On our first day we made a trip to the Parque Cretácico (a dinosaur park) to view real dinosaur footprints from the Cretaceous period - sixty-eight million years ago. The footprints were discovered only 20 years ago when grounds at a cement quarry were being cleared and employees uncovered the limestone wall bearing over 6000 tracks from over 150 different species of dinosaurs. Unfortunately, the limestone walls are crumbling so the footprints won't be around much longer. In fact, only ten months ago, a large portion of the wall collapsed and turned to dust.

There's nothing quite like standing there, looking at sixty million year old fossils to make you feel like an inconsequential blip on the map of life.
Our ride to the Dinosaur park, the Dino Truck...
Yes, that is a Dino head on the front




Yeah, that's my Dino imitation

Fake Dino's but, I mean, what else do
you put in a park like this?


No details left out of these replicas
 
Voila!! Some of the Dino footprints. No, Dino's didn't scale cliffs, this piece of earth was 
once horizontal, but due to the earth's movements, it was pushed up vertically. 
 
View of Sucre from the Dino park. It gives you an indication of how hilly Bolivia is.
 The rest of our time in Bolivia was spent taking in the city, its parks and its market. 
A mini replica of l'Arc de Triomphe

A mini replica of the Tour Eiffel





 

Stayed: Hostal Charcas, Sucre. We had a room with 2 twin beds, cable TV, and an ensuite bathroom for $10 CAD per night. Ridiculous. It was very good value for the price.
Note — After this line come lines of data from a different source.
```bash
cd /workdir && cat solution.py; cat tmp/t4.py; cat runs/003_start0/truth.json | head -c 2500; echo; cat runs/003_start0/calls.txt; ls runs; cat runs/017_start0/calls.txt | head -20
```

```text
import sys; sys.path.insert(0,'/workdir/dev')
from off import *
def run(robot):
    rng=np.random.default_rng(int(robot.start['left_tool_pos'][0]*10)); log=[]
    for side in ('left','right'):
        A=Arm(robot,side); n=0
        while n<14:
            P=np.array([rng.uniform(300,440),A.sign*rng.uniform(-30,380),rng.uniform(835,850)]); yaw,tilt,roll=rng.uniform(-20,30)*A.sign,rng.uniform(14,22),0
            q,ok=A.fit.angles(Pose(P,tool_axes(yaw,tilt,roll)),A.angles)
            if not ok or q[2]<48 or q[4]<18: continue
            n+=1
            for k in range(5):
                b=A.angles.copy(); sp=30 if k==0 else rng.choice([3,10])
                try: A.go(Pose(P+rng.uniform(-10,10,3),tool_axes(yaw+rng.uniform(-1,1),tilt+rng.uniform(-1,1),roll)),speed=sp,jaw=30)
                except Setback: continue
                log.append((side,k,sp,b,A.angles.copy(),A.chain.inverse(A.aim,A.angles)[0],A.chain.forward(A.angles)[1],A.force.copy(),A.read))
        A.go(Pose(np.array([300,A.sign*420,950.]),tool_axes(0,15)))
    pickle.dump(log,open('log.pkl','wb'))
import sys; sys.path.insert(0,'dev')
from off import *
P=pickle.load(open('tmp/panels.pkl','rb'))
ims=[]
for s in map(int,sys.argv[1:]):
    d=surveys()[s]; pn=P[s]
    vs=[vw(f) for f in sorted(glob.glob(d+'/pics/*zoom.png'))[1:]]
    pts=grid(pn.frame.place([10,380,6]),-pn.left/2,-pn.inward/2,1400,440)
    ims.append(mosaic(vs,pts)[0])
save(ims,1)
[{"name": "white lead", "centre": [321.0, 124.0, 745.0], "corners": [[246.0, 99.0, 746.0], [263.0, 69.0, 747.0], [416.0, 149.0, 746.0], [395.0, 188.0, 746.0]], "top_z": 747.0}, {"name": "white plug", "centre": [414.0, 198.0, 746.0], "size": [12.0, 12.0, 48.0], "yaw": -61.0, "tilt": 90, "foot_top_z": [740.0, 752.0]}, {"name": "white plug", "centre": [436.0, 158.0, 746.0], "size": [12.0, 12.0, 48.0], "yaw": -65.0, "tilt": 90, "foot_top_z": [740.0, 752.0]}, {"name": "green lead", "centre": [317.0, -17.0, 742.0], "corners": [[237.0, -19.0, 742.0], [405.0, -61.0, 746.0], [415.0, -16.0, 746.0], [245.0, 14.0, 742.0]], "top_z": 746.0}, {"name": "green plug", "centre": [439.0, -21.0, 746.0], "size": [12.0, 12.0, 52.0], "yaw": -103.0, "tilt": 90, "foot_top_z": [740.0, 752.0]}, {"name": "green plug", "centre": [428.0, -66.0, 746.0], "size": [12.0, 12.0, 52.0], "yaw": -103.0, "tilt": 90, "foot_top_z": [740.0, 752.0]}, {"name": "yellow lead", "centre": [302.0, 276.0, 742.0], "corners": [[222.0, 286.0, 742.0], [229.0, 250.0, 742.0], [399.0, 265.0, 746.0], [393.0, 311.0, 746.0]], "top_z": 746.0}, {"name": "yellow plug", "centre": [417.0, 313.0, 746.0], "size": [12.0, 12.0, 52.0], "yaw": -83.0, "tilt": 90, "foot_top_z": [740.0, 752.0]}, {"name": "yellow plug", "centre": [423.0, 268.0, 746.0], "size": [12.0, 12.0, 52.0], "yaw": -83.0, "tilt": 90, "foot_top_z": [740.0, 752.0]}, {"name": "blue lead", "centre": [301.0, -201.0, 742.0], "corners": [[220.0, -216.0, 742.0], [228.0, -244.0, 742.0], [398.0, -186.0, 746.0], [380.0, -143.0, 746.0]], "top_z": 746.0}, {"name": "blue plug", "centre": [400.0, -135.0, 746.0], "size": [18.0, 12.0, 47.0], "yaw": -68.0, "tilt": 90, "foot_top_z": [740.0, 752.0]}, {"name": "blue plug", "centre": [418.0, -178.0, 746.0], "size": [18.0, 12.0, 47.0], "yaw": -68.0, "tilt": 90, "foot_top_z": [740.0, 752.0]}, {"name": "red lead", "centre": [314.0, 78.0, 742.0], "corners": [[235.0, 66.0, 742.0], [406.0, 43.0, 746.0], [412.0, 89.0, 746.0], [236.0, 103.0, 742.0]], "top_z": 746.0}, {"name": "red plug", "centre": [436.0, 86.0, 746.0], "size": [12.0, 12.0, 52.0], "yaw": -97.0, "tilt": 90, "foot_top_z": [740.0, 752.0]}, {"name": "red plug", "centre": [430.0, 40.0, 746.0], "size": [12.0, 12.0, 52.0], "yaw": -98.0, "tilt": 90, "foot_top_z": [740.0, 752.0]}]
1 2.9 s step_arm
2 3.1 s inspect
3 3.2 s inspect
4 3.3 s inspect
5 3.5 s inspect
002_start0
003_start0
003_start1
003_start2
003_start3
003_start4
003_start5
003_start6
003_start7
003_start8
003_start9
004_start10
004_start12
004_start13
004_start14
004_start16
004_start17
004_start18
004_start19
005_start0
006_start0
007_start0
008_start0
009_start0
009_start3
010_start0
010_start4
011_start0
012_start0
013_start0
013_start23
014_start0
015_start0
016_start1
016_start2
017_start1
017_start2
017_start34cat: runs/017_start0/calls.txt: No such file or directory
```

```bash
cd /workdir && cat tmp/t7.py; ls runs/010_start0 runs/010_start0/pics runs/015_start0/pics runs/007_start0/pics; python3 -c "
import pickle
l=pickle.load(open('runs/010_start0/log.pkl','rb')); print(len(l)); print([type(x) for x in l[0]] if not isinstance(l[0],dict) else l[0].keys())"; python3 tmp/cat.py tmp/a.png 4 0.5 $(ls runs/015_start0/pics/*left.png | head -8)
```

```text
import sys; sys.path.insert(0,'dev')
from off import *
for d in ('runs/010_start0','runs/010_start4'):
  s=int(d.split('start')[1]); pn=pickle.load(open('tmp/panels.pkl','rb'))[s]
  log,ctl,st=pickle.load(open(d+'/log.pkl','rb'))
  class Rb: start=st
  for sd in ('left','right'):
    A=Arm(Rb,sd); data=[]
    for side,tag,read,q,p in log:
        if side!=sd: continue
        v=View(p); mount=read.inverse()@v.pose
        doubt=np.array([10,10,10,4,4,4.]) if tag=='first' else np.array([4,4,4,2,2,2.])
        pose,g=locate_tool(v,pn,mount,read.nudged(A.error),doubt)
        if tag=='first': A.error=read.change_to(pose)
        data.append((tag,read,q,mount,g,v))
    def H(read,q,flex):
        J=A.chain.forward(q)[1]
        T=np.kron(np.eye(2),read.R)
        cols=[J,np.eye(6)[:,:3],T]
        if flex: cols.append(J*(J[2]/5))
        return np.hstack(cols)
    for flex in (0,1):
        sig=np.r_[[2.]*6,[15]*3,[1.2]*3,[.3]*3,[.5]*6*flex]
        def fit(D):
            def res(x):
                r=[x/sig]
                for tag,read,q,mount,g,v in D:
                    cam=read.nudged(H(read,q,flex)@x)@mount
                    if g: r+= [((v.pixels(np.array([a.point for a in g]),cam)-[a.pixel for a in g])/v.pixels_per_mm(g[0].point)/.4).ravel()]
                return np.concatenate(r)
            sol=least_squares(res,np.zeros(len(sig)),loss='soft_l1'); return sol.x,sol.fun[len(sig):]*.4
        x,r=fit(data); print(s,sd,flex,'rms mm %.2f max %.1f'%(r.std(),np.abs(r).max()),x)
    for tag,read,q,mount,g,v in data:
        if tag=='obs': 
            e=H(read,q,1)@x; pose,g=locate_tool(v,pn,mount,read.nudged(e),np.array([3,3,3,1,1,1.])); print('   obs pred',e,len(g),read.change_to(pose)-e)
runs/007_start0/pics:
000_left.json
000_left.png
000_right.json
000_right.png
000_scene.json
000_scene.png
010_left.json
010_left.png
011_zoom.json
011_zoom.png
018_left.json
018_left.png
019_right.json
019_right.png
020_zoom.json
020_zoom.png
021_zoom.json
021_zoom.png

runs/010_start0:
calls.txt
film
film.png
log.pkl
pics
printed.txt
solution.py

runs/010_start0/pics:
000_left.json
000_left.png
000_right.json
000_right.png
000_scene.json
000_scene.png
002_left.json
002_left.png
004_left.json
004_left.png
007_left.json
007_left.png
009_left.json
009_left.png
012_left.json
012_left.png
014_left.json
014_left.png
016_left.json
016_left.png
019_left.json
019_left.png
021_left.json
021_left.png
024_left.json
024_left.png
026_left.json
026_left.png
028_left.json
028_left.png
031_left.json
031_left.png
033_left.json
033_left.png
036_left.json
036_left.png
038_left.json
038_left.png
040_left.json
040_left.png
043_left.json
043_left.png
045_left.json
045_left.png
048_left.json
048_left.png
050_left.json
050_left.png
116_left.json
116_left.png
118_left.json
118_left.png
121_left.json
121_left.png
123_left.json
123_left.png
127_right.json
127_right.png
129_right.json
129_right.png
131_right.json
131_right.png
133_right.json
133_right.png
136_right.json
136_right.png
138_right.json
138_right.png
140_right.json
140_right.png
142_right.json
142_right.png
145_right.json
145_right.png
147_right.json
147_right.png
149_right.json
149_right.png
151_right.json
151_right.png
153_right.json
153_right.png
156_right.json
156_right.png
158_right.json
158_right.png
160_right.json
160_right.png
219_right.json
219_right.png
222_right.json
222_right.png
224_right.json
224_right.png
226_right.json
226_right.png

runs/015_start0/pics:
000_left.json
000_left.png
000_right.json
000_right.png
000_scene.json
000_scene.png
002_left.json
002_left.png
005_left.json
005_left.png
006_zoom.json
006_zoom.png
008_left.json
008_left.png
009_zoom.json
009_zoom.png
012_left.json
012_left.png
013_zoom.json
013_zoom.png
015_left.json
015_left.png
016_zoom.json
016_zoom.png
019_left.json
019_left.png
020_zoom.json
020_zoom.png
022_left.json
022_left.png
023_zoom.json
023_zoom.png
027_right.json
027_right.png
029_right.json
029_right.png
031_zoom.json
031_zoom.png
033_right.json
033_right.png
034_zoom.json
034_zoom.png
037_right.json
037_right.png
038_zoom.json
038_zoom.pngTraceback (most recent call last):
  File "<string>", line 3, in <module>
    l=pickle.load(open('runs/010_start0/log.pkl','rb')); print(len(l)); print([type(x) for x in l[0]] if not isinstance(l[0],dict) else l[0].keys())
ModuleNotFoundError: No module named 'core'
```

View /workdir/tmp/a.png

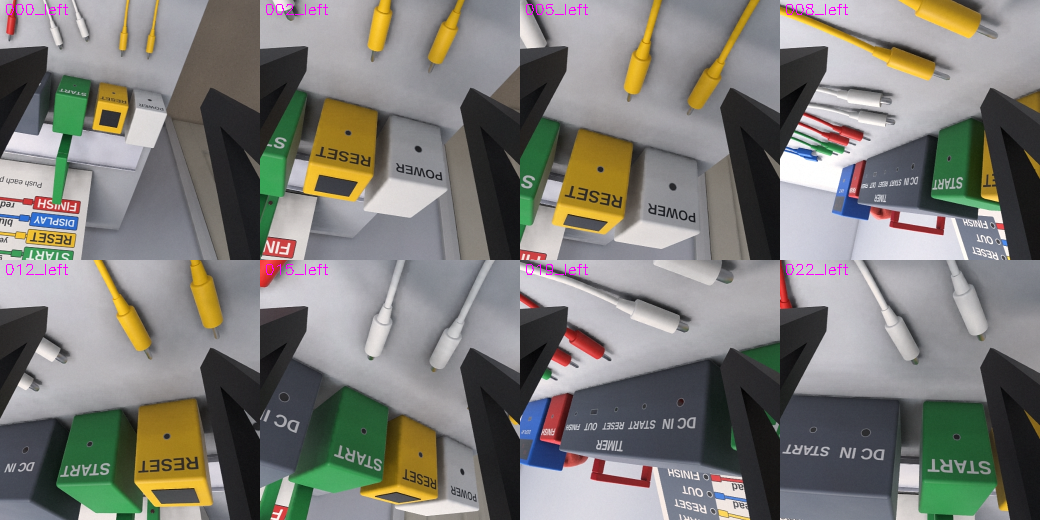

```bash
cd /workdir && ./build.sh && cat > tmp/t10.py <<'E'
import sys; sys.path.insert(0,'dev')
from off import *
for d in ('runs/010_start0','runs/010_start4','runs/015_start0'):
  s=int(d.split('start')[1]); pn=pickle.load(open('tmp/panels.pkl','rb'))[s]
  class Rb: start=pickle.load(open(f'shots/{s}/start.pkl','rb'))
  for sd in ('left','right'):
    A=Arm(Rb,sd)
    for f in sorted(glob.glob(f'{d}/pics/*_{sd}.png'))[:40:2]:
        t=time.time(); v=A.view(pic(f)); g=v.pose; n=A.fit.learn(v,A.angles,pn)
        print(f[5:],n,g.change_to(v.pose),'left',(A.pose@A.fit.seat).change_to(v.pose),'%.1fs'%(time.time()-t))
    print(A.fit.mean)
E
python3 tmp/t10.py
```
Met: Again, Mike (from Uruguay, Torres del Paine, Mendoza) makes an appearance. He must be some sort of stalker. Just kidding, we weren't sure exactly when he and Laurie would rejoin us, but we were pleasantly surprised when we randomly ran into them on the street in Sucre.

Ate: The central market in Sucre had the most amazing produce. The mangos were to die for. They changed my life.

At one of the many juice bars in the market.
Fresh produce - a.k.a our breakfast
                                                     
Quotes:
"Why am I still wearing my sunglasses?" -Me, in a moment of realization, while stargazing on the bus to Sucre (it was well past dark).

Scene - Jane is in the shower. Erin is watching TV. TV turns to static.
"There's something wrong with the TV."
Shower stops. Silence except for TV static.
"Jane..???!!"
- Erin's poltergeist moment. The hilarity came from the rising panic in her voice as she called out my name.